As an ex concrete technician and Plant Supervisor (AKA batcher) I watched the concrete house episode with a little bit of horror mixed with amazement. Firstly, there’s bugger all ‘new’ or ‘cutting edge’ about poly or steel fibres in a mix. I was using those 20 years ago. (Blackbushe Metals in Hampshire has a slab they smash cars to bits on. It’s the strongest mix we could supply at the time, containing both microsilica and steel fibres, for instance)
I wasn’t surprised when the shuttering burst. They were pouring what looked like a superplasticised mix (i.e. absolute piss) and the fluid pressure at the bottom would have been very high. Stuff like that is generally poured slowly so it’s going off at the bottom whilst you’re sill pouring in the top.

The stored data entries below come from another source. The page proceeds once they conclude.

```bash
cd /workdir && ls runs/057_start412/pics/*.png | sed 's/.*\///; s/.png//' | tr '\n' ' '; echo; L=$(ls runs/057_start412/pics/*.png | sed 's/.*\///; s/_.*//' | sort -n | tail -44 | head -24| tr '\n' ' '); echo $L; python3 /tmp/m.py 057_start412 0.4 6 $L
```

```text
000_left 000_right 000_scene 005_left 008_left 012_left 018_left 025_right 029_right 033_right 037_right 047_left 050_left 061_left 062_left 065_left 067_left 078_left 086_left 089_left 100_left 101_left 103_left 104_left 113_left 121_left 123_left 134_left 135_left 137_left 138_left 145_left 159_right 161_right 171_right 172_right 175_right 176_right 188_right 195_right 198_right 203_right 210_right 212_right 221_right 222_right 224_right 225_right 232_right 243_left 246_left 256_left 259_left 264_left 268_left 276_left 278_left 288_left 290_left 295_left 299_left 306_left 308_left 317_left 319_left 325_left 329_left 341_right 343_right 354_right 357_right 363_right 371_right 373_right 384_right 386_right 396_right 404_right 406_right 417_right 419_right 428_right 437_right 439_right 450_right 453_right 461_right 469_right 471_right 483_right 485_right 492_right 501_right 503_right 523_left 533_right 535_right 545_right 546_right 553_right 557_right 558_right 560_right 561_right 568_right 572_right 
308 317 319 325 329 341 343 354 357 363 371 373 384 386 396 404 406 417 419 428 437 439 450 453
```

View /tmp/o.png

Im really not sure about not using rebar in the walls and subsitituing fibres instead. As far as I can see it complicates everything. Just use the rebar you muppet.
I did giggle when thy implied the pump couldn’t pump their special mix. Again, that’s was a sloppy superplasticsied mix. It should virtually pump itself. I’d have refused to pay the pump hire because that’s their fault. He probably hadn’t primed the line properly (using cement slurry) or cleaned it out previously. That was a farce, believe me.
The actual house was a disaster too. Bloody awful. Terribly finished. They’ll never sell it.